I had planned to begin confessing
Confessing to the pope hisself'

I was going to tell it fantastical tales.
Tales of being a young maiden growing up in the foothills of the Alps in Austria.
I owned a goat, a pair of rabbits, and a pig named Albert.
Unfortunately one winter I found my neighbors had slaughtered Albert for food.
So I slaughtered their son.
I mean, really.

Traveling with German men to Luxembourg
About how we got snowed in
and
almost
had to create our own scene
from ravenous

I rode a mule for a while
She was much kinder than Weibke the pony.
Though they don't call them stubborn for nothing
So she stopped on this incline

She would not budge.

mean that beast wouldn't move for anything.

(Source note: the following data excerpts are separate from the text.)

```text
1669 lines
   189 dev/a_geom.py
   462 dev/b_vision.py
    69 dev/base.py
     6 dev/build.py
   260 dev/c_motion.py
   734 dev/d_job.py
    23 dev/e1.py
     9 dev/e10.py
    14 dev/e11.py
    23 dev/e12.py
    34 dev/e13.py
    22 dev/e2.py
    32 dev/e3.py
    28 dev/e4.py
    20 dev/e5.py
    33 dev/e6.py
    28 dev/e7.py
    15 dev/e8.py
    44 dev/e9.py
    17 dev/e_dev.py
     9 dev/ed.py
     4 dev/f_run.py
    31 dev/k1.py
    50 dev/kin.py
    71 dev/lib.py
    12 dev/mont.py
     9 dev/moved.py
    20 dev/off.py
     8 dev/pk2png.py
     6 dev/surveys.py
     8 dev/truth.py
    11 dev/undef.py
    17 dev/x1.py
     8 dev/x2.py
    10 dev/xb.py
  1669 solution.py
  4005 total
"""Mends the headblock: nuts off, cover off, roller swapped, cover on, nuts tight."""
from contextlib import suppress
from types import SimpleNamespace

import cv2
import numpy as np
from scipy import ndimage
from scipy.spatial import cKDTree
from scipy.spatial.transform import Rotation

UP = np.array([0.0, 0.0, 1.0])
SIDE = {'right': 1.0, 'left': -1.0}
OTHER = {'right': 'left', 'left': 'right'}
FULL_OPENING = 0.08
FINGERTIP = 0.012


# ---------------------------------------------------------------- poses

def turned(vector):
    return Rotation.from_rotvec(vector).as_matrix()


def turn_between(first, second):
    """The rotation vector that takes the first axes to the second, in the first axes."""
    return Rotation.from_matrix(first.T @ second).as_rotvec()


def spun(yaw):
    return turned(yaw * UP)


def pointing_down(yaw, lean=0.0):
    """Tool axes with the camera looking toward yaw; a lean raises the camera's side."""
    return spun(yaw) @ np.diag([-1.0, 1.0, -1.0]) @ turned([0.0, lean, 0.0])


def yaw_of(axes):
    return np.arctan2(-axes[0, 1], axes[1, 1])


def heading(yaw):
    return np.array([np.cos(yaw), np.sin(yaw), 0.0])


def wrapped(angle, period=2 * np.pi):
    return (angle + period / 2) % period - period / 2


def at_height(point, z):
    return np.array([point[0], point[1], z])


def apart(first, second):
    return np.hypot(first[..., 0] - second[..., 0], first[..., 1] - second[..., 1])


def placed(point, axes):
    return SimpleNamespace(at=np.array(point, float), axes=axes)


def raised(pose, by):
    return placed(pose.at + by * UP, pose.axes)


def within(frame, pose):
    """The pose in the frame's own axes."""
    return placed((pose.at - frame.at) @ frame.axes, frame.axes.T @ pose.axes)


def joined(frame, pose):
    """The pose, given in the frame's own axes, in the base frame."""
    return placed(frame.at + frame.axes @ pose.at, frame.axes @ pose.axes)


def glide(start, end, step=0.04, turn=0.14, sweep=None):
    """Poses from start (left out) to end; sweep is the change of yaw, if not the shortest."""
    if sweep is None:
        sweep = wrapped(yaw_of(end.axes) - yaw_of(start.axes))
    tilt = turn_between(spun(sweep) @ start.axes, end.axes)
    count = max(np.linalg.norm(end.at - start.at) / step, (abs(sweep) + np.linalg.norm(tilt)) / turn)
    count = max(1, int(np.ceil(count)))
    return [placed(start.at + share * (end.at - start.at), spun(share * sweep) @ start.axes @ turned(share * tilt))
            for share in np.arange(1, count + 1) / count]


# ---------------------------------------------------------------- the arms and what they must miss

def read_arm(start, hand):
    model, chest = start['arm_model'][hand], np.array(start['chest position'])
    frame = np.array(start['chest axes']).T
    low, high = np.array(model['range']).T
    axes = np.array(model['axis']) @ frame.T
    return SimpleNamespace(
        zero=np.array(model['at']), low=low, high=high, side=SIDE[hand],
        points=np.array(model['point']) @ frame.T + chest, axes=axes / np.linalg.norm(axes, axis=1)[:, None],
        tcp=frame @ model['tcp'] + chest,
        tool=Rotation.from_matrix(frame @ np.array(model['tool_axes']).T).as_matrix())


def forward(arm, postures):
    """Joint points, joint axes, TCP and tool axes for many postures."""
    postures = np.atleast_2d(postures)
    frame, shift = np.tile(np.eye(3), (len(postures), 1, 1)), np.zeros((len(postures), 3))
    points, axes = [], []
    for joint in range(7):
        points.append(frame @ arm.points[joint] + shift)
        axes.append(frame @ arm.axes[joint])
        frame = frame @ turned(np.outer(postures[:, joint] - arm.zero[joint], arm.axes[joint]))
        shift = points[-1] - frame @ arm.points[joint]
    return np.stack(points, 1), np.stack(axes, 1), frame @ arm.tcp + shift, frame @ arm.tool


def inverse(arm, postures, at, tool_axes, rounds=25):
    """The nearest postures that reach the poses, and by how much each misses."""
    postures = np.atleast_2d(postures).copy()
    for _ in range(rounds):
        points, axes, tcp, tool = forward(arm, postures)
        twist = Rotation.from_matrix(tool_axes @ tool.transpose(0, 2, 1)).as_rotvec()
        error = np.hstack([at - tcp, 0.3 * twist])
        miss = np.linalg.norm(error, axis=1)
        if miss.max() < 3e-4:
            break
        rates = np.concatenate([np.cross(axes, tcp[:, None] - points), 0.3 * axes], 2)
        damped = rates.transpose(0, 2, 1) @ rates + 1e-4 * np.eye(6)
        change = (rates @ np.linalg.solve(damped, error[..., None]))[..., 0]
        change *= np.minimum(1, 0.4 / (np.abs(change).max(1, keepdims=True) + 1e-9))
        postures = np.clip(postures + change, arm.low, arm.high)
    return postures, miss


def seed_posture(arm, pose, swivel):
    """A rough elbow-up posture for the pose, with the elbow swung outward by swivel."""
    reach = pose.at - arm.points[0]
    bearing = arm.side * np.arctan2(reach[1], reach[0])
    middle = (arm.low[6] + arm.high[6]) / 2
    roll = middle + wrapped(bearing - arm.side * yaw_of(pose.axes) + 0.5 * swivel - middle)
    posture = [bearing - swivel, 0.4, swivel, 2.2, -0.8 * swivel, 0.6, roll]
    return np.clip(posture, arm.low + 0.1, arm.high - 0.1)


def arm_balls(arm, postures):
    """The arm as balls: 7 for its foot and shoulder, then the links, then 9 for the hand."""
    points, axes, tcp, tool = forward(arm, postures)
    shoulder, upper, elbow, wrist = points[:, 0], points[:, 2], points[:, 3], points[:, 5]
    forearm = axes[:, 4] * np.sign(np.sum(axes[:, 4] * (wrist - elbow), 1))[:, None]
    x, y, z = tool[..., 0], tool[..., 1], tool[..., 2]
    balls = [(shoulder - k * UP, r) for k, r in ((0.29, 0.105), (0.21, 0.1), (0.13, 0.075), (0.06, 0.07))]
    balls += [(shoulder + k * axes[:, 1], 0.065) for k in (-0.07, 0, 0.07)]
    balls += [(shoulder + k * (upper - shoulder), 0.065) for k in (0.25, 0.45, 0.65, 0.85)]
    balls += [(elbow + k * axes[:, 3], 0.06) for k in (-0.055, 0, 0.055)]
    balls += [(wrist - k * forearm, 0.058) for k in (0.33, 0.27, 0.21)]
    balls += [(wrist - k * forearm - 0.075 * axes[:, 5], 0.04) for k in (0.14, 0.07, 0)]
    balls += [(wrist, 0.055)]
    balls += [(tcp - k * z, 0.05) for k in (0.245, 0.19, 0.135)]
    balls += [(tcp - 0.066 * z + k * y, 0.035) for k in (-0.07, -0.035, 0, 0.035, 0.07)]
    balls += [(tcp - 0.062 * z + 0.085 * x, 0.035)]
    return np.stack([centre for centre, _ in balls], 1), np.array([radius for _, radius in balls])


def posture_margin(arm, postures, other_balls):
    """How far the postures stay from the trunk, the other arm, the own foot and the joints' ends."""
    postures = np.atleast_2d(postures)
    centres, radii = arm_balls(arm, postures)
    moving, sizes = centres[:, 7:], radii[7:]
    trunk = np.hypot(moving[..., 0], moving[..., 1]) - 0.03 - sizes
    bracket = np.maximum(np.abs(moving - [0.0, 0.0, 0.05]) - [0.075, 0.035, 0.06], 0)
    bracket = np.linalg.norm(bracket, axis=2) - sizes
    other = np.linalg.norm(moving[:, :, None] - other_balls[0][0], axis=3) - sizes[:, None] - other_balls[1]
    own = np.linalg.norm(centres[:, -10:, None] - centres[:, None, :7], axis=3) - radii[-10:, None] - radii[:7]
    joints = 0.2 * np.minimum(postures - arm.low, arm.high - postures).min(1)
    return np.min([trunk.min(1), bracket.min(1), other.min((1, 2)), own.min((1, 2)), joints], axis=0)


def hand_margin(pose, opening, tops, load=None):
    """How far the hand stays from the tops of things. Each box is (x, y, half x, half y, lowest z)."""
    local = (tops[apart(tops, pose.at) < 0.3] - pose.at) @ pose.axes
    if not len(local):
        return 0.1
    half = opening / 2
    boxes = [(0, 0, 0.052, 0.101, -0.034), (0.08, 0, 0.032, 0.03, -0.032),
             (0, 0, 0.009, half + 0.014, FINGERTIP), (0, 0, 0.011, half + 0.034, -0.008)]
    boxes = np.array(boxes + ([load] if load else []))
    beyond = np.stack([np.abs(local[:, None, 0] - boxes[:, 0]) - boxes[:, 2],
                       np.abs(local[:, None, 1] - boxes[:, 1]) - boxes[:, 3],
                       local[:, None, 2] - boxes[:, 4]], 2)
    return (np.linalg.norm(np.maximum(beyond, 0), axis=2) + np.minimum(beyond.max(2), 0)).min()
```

I had to leave her there, you know, continue on foot.

I met some Russians on the way
I had since been separated from the Germans.
They had me pinch their ruddy cheeks
in exchange for a wrap made from a reindeer.
Was this sin father?
Was it prostitution?
Forgive me father.

I forgot where I was going
I ended up here

Well, after I made a short stop
And sat pressed against a wall
in a red vinyl booth
sipping co'colers
and munching on a queso-ish lifeblood

Did you know they have Mexican restaurants in The Vatican?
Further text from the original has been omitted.